Week 2 ~

Monday, July 19, 2010
I have one week of success under my belt towards a healthy life style and better me! I feel a need to have a safe place to ramble about my daily nuances of this journey. My hope is I will not go it alone, but others will find me and join in.

Saturday, January 15, 2011

Another Rung of the Ladder

SIX POUNDS. I lost 6 pounds this week! I like the way those words look. I like the way they sound. Ohhhhh. I've struggled this week over numbers. I made a pot of Pasta Fagioli last weekend. It's not unlike my Minestrone in flavor, but my Minestrone is loaded with vegetables. The Pasta Fagioli was a dry bean variety mix from the grocery store with a packet of seasonings, and the only vegetables added were some onion, celery, carrot and a can to tomato sauce. A half cup was 120 calories. A CUP of my Minestrone (thanks to the veggie content)is 114. A cup of anything fills me up for a while. A half cup of something doesn't cut it. So I found myself having 1 cup portions, 240 calories, add a fruit, add a sandwich at times, and come bedtime, I was out of calories and could not settle into bed with a hot tea and SOMEthing. I won't do the Pasta Fagioli again, but I'm relieved to see the scales responded SO favorably. I just didn't like the squirrely feeling I got when at 6pm I had no play room. Sometimes I want a glass of wine with dinner. Most nights, there wasn't anything left in the calorie budget to allow it. I went without. "I went without". Those words poke sharp pins in my inner sense of deprivation; a sensation not conducive to my success. I realized it, and at one point reached out via Facebook where I was sustained by encouraging words. My next status update was as follows:

"The next time I'm teetering on the brink of caloric destruction, someone remind me how good it felt this morning to wake up and not feel defeated. I would never beat myself up over half a banana, but there could have been an avalanche had I opted to open the pantry door, and I'd have been forced to eat my way out."
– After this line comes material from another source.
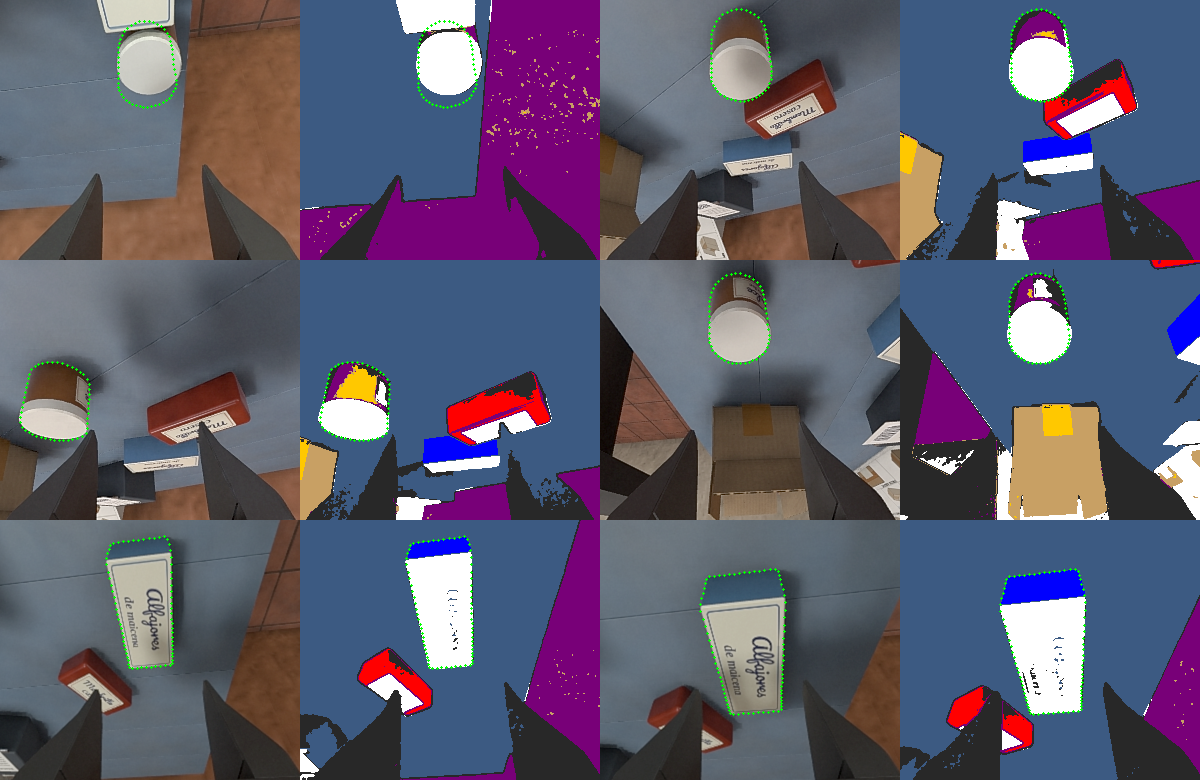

It was such a relief to start a new day on the high road. It's been a good week. I've stocked my arsenal (freezer) with ammo for the week. There's a very small turkey breast. There's a tray of 4 boneless piggie steaks. There's a plump chicken for another beer can bird. Last night was baked salmon. I'm 2 pounds away from my monthly goal with 2 Saturdays left. It's working. I'm doing it. When I look at my goal sheet that is already laid out for an entire year of Saturday weigh-ins, I see where I was in August. I see where I started this new year with monthly goals. I see where I am now and look at where I have vision to be in July, and I am without words. I cannot believe it will happen, but in the swirl of the tornado right now, I know it IS happening. It IS possible!